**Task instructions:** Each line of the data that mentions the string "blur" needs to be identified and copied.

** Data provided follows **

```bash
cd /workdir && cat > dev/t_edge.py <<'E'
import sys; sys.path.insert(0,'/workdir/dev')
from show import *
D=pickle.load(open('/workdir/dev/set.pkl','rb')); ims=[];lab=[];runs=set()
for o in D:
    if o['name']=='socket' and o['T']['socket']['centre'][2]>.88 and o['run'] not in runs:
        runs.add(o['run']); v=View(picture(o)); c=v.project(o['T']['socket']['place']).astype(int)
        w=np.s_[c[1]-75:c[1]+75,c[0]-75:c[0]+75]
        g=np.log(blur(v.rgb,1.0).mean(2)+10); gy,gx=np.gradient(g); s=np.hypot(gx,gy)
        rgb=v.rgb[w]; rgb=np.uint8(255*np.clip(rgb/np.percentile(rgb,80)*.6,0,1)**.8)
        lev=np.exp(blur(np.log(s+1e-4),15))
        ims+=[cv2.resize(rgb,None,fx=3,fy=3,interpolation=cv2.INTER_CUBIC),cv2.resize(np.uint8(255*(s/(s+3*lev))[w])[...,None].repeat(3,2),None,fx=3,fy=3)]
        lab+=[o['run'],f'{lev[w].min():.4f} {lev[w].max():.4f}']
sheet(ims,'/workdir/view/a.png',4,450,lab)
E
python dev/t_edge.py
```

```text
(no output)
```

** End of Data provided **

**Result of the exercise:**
        g=np.log(blur(v.rgb,1.0).mean(2)+10); gy,gx=np.gradient(g); s=np.hypot(gx,gy)
        lev=np.exp(blur(np.log(s+1e-4),15))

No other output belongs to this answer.